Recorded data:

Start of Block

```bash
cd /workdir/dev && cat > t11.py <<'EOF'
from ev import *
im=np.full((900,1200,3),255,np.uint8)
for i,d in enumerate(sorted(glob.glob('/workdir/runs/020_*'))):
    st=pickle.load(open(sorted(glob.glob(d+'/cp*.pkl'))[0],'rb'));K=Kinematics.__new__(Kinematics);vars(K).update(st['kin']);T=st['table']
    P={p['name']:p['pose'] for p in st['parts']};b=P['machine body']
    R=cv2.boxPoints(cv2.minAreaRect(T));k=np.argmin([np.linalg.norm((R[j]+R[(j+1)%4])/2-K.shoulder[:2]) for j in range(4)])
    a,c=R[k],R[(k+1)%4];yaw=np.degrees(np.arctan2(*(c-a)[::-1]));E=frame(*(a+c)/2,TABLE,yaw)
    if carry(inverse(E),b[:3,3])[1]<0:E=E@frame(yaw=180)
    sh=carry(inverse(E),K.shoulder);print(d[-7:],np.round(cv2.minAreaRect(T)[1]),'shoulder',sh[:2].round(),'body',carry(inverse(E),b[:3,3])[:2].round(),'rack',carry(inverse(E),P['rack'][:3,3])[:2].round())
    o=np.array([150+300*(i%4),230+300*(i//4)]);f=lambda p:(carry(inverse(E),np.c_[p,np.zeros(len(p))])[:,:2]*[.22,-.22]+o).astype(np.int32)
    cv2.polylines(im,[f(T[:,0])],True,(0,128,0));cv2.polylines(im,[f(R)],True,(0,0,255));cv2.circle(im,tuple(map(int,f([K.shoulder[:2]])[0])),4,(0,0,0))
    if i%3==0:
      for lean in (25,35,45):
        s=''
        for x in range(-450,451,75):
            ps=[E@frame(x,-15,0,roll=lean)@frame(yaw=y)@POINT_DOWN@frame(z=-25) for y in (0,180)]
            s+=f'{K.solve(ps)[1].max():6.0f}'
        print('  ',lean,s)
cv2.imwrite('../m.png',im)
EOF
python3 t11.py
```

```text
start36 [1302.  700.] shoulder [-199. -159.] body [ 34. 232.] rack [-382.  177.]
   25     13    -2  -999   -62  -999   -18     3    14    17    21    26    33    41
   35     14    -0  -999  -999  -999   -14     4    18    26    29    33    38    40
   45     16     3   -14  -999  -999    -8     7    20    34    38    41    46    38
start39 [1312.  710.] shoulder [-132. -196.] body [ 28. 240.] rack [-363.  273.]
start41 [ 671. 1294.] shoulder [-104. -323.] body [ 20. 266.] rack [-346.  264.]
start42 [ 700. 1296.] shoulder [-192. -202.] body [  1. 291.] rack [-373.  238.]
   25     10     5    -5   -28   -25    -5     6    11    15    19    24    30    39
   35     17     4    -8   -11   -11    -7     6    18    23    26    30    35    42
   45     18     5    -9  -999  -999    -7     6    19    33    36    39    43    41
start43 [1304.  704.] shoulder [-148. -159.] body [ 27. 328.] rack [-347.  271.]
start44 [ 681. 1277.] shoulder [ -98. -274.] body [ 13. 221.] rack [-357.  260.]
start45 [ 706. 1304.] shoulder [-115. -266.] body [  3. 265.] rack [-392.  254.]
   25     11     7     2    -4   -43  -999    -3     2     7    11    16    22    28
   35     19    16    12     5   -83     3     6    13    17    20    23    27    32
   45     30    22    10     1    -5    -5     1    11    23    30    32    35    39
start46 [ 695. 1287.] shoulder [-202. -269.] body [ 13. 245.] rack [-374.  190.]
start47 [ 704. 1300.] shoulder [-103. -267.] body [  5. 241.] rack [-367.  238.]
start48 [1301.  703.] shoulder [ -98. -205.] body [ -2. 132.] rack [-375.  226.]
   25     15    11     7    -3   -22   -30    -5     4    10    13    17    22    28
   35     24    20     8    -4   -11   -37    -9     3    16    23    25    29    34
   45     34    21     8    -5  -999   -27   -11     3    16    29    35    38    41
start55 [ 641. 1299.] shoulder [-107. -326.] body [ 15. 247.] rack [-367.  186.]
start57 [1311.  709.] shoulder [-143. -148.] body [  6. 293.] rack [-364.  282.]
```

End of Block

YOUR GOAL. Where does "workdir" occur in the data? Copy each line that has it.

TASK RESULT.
cd /workdir/dev && cat > t11.py <<'EOF'
for i,d in enumerate(sorted(glob.glob('/workdir/runs/020_*'))):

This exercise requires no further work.